Aujourd’hui, je vais commencer par citer en entier deux posts du blog du colonel CASSAD

 

 

 

À propos de l'intensité du Voentorg [aide militaire, NdT] de l'Otan.

Les instructeurs en provenance du Canada sont arrivés pour former des agents de sécurité ukrainiens. Les autorités de la République nationale de Donetsk annoncent une augmentation du nombre d'instructeurs militaires étrangers dans le territoire contrôlé par l'Ukraine.
Le président du Conseil national de la DNR, Andrey Purgin, déclare à la presse:
 
«Aujourd'hui, il a un très grand nombre d'instructeurs de différents pays qui y opèrent: 200 personnes sont venues du Canada, il y a des Anglais et d'autres. Maintenant, rien qu'en comptant ceux qui sont légalement sur le territoire ukrainien, il y a environ 1 500 instructeurs militaires, qui ne sont pas eux-mêmes aux combats, mais instruisent et forment les autres. Et cela n'inclut pas, évidemment, les instructeurs illégaux, les mercenaires et les agents spéciaux.»
A en juger par ses paroles, des experts étrangers effectuent une formation en science militaire pour les membres des groupes de sabotage et des bataillons territoriaux, qui ont déjà «les mains jusqu'au coude dans le sang".
Andrey Purgin continue :

«Il y a aussi des mercenaires qui se battent aux côté des agents de sécurité ukrainiens. En général, ils viennent de Géorgie et se joignent aux bataillons territoriaux, ce qui d'ailleurs est absolument interdit par la législation ukrainienne. Je ne sais pas qui paie leurs salaires. Après tout, généralement les bataillons territoriaux reçoivent peu, vivent de rapine et de vols.» 
Rappelons-nous que la junte ukrainienne avait jeté, dans la bataille de Volnovakha, 70 mercenaires américains de la société militaire privée américaine Academi.
Le représentant du ministère de la Défense de la DNR, Édouard Basurin:

«Selon les données disponibles, sur le territoire contrôlé par le VSU, en particulier dans Volnovakha, la présence de 70 représentants de la société militaire privée Academi a été révélée. Cette société s'appelle Blackwater.»
Il a également expliqué que les mercenaires de cette compagnie exécutent les ordres du Département d'État des États-Unis sur des points chauds, et sont engagés dans le trafic d'armes.
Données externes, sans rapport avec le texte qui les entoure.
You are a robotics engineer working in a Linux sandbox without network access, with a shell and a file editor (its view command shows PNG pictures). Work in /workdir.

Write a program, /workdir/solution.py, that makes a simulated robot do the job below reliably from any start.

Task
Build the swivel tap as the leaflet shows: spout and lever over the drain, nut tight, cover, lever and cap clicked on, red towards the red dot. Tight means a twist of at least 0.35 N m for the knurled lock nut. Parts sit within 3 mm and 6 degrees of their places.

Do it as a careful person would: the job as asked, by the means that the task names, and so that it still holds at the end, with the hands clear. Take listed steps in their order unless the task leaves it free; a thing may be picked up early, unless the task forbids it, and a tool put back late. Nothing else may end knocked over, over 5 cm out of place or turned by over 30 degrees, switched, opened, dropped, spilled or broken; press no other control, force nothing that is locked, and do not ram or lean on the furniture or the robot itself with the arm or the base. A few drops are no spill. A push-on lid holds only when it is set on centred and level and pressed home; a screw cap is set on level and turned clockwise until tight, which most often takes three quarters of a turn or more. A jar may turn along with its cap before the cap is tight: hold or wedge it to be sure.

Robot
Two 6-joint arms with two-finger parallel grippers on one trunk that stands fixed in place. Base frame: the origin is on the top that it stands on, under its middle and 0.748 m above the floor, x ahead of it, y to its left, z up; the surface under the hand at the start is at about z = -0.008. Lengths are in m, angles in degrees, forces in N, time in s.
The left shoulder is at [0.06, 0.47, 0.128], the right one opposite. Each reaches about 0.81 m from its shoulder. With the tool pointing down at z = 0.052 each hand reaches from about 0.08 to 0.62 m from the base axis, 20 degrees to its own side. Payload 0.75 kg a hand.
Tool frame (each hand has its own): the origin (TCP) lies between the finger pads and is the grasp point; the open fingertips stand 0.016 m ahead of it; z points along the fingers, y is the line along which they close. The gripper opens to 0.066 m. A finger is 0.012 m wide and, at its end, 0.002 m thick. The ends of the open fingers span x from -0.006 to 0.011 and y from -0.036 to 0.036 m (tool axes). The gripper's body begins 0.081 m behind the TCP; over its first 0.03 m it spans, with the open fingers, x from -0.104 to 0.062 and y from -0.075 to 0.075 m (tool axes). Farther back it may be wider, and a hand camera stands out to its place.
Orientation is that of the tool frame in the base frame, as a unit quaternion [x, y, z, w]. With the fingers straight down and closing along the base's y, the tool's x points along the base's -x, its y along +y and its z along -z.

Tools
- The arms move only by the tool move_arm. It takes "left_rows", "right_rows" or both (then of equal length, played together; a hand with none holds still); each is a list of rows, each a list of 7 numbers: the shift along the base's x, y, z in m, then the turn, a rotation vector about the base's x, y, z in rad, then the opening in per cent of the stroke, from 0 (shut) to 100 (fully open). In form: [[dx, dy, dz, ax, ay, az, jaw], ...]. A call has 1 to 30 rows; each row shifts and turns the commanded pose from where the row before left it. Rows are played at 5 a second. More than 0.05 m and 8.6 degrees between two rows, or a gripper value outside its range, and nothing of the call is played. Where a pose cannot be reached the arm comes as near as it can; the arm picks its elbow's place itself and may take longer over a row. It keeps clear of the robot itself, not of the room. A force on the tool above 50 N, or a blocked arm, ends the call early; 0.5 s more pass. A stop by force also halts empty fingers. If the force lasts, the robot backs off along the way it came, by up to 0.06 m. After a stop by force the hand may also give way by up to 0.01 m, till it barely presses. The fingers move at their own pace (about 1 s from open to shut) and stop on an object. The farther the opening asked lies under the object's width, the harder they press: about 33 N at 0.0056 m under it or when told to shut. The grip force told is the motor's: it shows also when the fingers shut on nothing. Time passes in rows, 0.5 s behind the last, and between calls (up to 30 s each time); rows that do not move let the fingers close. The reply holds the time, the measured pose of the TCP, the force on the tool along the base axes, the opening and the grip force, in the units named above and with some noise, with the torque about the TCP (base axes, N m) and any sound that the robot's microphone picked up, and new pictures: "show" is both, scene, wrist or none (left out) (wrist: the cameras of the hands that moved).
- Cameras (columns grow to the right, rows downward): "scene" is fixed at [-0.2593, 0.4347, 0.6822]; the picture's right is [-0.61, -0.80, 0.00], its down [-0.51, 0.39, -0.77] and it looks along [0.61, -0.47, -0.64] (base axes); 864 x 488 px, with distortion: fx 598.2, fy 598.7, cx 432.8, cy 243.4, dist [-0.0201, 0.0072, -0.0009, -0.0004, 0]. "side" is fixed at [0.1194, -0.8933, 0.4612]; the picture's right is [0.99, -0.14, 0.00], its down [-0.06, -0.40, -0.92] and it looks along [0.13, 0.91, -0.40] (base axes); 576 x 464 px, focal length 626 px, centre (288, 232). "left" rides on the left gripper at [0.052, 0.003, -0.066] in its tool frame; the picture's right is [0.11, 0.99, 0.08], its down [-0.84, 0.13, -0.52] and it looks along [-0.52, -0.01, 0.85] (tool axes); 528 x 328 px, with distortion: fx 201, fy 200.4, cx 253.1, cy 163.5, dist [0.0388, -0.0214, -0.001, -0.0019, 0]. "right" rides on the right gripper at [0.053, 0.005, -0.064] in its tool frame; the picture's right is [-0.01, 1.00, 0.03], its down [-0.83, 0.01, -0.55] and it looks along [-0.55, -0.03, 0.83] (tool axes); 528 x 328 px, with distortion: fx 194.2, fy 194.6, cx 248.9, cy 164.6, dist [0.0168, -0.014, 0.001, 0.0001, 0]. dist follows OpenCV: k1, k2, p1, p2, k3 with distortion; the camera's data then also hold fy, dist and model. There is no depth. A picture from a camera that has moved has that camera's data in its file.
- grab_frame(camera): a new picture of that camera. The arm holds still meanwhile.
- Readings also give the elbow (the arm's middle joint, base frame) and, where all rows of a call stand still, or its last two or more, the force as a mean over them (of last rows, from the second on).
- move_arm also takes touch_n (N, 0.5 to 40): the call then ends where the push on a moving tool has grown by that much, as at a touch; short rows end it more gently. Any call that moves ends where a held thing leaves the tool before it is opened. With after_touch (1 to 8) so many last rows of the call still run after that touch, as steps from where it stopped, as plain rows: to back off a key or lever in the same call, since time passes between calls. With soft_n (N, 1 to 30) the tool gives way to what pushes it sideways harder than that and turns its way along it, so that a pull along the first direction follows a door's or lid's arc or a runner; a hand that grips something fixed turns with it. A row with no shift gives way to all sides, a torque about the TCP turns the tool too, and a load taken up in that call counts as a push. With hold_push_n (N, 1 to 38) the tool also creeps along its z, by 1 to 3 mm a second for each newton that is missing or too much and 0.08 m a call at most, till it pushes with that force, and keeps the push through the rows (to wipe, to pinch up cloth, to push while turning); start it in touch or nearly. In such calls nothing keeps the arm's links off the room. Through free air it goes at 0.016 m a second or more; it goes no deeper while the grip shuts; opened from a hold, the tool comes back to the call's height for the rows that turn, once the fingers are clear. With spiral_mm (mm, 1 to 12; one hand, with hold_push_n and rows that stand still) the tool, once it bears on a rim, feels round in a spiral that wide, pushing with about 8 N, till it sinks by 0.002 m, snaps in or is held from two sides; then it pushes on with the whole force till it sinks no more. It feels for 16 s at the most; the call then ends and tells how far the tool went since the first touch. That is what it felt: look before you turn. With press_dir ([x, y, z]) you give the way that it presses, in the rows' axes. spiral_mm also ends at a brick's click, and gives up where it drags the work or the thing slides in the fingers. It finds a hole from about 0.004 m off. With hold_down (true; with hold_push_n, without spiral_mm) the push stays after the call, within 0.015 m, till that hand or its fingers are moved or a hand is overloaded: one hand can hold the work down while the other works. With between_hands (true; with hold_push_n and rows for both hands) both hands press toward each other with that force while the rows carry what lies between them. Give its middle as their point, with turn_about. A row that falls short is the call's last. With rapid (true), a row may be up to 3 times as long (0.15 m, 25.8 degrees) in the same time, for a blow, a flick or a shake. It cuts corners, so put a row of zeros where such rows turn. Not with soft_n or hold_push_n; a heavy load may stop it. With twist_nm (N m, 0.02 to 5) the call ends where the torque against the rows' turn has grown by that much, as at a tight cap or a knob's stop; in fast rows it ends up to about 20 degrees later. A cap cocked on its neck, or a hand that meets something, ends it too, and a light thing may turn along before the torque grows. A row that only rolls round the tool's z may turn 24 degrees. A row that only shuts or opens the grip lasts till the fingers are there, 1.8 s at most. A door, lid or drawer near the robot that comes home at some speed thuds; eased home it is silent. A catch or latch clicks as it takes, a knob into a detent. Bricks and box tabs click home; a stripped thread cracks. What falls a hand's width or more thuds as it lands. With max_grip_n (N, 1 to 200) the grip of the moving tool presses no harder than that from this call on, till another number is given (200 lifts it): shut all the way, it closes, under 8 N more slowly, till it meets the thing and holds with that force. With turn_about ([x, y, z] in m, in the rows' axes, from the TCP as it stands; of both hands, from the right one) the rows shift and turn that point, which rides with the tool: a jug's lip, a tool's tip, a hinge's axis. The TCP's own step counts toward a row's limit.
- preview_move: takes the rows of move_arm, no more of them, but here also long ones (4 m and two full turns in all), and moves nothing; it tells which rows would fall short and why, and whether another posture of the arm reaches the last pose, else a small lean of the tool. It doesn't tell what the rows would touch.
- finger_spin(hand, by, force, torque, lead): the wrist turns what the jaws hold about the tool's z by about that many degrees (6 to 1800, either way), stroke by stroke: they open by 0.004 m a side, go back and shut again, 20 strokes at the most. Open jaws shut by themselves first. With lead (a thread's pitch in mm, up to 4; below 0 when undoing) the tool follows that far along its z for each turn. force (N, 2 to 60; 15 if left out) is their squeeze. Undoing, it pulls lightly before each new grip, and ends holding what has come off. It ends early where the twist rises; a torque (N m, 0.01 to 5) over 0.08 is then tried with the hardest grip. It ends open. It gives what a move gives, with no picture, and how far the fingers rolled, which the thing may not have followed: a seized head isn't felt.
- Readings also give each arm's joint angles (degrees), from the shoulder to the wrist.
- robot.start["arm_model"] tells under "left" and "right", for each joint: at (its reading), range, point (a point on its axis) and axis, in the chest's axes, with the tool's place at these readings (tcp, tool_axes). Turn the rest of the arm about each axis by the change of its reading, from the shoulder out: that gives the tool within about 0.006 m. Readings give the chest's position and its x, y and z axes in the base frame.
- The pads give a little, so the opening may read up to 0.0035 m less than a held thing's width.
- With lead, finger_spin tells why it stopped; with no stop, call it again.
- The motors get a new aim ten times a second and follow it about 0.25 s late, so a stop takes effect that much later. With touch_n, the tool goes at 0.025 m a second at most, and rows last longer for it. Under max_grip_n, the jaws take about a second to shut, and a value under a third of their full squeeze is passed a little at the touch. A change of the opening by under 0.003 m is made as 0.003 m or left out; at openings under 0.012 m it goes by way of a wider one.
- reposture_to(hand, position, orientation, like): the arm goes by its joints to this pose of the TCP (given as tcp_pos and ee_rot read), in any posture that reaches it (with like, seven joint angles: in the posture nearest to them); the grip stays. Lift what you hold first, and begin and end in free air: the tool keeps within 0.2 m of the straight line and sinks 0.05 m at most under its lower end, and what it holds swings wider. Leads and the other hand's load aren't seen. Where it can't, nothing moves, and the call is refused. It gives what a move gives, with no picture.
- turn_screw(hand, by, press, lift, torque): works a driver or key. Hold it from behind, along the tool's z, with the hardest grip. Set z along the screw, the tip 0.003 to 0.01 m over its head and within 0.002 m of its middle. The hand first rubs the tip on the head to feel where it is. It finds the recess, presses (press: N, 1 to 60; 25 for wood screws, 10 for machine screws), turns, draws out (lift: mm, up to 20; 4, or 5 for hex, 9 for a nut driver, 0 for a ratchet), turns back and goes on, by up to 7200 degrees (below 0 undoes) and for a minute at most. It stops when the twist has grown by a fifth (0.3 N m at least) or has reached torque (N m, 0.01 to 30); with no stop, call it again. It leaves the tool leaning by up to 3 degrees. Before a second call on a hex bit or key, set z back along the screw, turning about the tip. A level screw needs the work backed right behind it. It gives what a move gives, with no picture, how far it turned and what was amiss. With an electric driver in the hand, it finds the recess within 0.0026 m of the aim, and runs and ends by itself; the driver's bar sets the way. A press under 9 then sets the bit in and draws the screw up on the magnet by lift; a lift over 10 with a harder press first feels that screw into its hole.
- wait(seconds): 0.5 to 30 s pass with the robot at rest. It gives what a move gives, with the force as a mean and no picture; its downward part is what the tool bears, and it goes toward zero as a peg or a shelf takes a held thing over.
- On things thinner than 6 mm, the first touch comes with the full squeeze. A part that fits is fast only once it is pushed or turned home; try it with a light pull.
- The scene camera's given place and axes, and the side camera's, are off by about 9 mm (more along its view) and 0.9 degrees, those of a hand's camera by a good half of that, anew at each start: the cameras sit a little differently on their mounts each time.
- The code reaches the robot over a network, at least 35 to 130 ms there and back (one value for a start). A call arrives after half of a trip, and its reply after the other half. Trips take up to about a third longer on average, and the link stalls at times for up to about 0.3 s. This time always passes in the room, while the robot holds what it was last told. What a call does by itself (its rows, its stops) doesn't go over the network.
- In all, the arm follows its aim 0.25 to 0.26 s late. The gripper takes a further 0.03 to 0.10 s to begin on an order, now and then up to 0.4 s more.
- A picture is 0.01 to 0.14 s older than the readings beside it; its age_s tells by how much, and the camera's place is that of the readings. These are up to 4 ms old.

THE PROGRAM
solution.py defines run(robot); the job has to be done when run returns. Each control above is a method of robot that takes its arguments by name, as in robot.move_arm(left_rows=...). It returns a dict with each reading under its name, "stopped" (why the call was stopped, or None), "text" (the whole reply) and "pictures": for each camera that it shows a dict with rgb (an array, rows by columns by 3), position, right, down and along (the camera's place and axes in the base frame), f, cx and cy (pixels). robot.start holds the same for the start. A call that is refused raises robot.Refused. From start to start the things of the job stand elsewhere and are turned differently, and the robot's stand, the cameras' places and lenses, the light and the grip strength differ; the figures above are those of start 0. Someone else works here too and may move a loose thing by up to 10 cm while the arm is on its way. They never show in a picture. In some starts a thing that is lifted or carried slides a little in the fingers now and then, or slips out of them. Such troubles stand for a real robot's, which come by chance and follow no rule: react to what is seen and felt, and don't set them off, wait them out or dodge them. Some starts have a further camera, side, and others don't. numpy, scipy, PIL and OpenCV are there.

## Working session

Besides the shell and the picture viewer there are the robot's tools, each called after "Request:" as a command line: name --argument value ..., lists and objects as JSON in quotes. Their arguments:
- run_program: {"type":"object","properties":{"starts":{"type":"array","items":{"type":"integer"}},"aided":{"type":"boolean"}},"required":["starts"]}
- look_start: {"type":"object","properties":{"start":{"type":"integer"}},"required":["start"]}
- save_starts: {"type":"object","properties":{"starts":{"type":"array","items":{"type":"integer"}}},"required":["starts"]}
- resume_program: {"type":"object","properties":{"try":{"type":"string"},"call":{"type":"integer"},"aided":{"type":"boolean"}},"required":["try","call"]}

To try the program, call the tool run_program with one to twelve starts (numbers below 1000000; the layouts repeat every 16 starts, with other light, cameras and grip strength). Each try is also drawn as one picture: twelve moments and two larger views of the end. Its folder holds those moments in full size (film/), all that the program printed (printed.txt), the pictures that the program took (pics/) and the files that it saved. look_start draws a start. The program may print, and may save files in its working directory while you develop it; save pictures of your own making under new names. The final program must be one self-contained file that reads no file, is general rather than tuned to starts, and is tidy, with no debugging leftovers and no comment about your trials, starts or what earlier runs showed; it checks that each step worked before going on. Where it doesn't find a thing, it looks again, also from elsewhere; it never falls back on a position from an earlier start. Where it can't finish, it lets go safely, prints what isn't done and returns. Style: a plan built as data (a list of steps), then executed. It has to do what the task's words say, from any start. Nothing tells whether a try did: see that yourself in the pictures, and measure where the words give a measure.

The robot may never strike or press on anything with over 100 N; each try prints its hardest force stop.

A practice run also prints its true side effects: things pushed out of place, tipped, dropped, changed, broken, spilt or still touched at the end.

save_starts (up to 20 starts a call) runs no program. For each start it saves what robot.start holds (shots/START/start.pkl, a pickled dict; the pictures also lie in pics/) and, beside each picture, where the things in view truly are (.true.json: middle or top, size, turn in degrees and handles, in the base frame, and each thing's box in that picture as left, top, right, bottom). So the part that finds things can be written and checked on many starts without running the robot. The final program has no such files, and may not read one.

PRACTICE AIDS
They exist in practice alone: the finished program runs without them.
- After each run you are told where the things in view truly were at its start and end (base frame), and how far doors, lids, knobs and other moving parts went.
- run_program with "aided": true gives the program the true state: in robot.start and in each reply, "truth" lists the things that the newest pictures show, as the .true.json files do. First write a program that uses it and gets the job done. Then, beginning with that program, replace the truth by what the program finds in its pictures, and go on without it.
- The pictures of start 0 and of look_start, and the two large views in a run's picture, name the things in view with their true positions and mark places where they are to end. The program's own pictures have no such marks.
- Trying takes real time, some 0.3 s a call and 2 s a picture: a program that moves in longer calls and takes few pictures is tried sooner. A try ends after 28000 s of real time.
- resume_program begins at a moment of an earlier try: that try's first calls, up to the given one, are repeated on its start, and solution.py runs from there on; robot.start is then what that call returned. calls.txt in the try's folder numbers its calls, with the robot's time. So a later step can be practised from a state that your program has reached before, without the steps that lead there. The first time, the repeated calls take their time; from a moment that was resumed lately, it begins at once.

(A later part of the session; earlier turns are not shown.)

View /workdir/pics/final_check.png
Peu à peu, il y a une augmentation naturelle de la présence militaire étrangère, à la lumière du fait que la situation commence de plus en plus clairement à rappeler le scénario de la guerre de Corée. Tout comme dans le cas du soutien de la Russie à la DNR et à la LNR, l'opération américaine Voentorg avec le soutien des alliés et satellites, est à deux niveaux – légal et illégal.

 Sur le plan légal, on observe:

 1. L'apparition d'instructeurs, qui forment les officiers et le personnel sur les doctrines et la préparation du personnel;
 2. le transfert d'information du groupe de satellites américains prétendument avec un jeu restreint;
 3. les livraisons de tenues (uniformes, gilets pare-balles, casques, etc.);
 4. les livraisons des dispositifs spéciaux (viseurs thermiques, appareils de vision nocturne, indicateurs de cibles):
 5. la livraison d’équipements spéciaux (radar anti-mortier, dispositifs contre la guerre biologique, véhicules blindés);
 6. la concentration en Europe orientale des unités mécanisées de l'armée des États-Unis.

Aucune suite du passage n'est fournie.